Now I just have to get you to understand that killing off evil monsters and marauders is a good act, and has been in every version of D&D prior to PF. You know, save the kingdom/princess/poor villagers from an evil scourge? Yeah?

I can assure you that even in 1st Ed. most players understood a difference between a child goblin slave tied in a chair helpless and a fully enraged orc warior in a raiding band resting for the night, and slitting the throat of each was not the same moral action.

Take explanation and intent out of a moral discussions (HOW and WHY are you doing an action) pushes it into absolutes.

Killing CAN be good. Yes, killing an orc with his sword raised and about to come down upon an innocent pregnant woman is a very good action.
[Real world example: A cop shoots a gang banger about to open fire in a crowd of bystanders]

Killing CAN be evil. Murdering a sleeping pregnant woman in her sleep just because she's a member of a non-[Evil] race that is usually evil, for example.
[Real world example: A cop shoots a gang bangers pregnant wife, though she is not a criminal and never has or will harm anyone she is okay with what the gang does, because it will prevent her from giving birth to who might or might not join next generation of gang bangers]

Killing CAN be neutral. Having to kill a misinformed innocent because htey're about to do an act on behalf of an evil party, due to trickery, but you have less than 1 round to cease them or their act will harm dozens.
[Real world example: A cop has to shoot a child gang banger about to commit a violent act. While it is perhaps unfair the child, not old enough to udnerstand their actions in the fullest, has to die because of the actions and words of evil men who influenced him, it is also unfair to let innocents die or be harmed because of the childs actions.]

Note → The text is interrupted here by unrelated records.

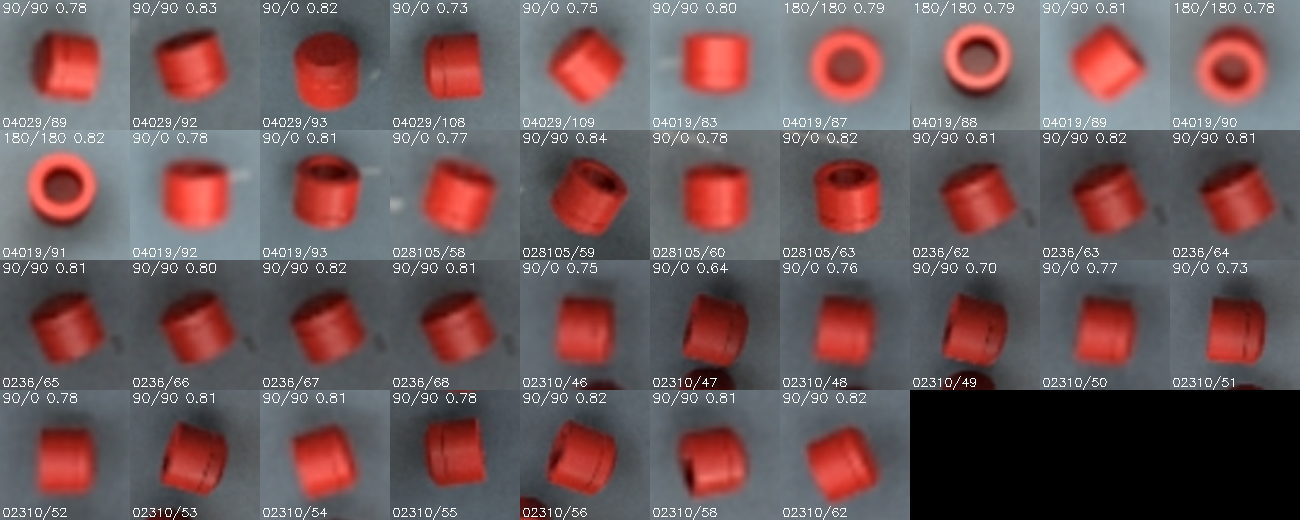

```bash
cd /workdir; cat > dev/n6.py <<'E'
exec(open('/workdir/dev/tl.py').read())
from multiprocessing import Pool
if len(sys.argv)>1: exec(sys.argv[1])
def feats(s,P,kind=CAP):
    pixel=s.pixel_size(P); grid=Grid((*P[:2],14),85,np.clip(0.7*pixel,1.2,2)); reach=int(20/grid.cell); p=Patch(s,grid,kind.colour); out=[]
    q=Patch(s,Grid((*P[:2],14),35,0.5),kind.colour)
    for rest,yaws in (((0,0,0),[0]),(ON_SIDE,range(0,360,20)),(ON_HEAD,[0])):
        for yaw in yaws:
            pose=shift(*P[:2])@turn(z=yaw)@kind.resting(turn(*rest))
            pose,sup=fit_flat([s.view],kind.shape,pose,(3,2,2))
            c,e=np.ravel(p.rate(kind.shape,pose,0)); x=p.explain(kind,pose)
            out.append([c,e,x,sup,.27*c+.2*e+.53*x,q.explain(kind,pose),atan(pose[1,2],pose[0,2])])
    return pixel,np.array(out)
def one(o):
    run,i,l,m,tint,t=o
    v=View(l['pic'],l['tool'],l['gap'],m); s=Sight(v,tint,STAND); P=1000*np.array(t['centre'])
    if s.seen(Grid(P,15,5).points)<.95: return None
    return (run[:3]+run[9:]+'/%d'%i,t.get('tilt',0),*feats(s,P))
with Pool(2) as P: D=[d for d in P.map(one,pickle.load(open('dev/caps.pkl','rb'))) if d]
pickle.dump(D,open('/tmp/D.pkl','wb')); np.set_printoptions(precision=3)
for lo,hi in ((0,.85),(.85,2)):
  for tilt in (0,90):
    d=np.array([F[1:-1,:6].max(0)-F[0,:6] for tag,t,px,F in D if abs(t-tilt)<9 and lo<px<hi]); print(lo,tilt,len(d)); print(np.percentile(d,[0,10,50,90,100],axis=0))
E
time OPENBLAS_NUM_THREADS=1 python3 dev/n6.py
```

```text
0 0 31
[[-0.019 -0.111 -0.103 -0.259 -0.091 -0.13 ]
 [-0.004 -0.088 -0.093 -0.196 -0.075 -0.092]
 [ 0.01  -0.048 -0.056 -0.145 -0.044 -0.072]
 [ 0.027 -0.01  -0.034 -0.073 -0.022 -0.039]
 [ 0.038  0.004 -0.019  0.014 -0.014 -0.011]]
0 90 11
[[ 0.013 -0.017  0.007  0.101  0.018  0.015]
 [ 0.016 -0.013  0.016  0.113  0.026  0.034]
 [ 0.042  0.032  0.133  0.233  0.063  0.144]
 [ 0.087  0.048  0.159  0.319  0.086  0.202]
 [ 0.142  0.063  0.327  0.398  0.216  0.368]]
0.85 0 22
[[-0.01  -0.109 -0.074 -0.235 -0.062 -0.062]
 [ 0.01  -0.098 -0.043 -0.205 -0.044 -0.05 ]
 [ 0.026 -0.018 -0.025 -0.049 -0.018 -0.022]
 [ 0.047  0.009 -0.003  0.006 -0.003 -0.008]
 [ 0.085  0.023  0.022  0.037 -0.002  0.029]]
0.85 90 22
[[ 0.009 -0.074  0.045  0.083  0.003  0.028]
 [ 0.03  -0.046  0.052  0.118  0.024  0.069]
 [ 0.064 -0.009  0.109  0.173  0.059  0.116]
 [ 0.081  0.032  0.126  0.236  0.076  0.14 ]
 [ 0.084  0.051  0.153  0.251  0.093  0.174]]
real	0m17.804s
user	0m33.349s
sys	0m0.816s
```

Pushing morality to absolutes is a great way to justify attrocities (or at the least, attrocious callousness) on either side.

Morality is a combination of WHAT you did, HOW you did it, and WHY you did it, each applied to varying degrees, and then applied to PF/RPGs, it is also how the GM feels about it. [Which in this case was stellar, though that is just IMO]

Liberty's Edge

Irnk, Dead-Eye's Prodigal wrote:
In which case I again strongly recommend you talk to him about retiring that character & bringing in one who works better as a lieutenant-type character.

Asking him to retire the character wouldn't change much. This is his usual mode. He's played several characters over the four years we've been running this campaign and he plays every single one of them the exact same way; same personality, same alignment, even when he played a fighter. I'd have better results swapping his brain with a chimpanzee. Besides all that, I'm moving away in three weeks so changing his PC at this point isn't worth the trouble.


Pathfinder Adventure Path, Lost Omens, Rulebook Subscriber
Velcro Zipper wrote:
Irnk, Dead-Eye's Prodigal wrote:
In which case I again strongly recommend you talk to him about retiring that character & bringing in one who works better as a lieutenant-type character.
Asking him to retire the character wouldn't change much. This is his usual mode. He's played several characters over the four years we've been running this campaign and he plays every single one of them the exact same way; same personality, same alignment, even when he played a fighter. I'd have better results swapping his brain with a chimpanzee. Besides all that, I'm moving away in three weeks so changing his PC at this point isn't worth the trouble.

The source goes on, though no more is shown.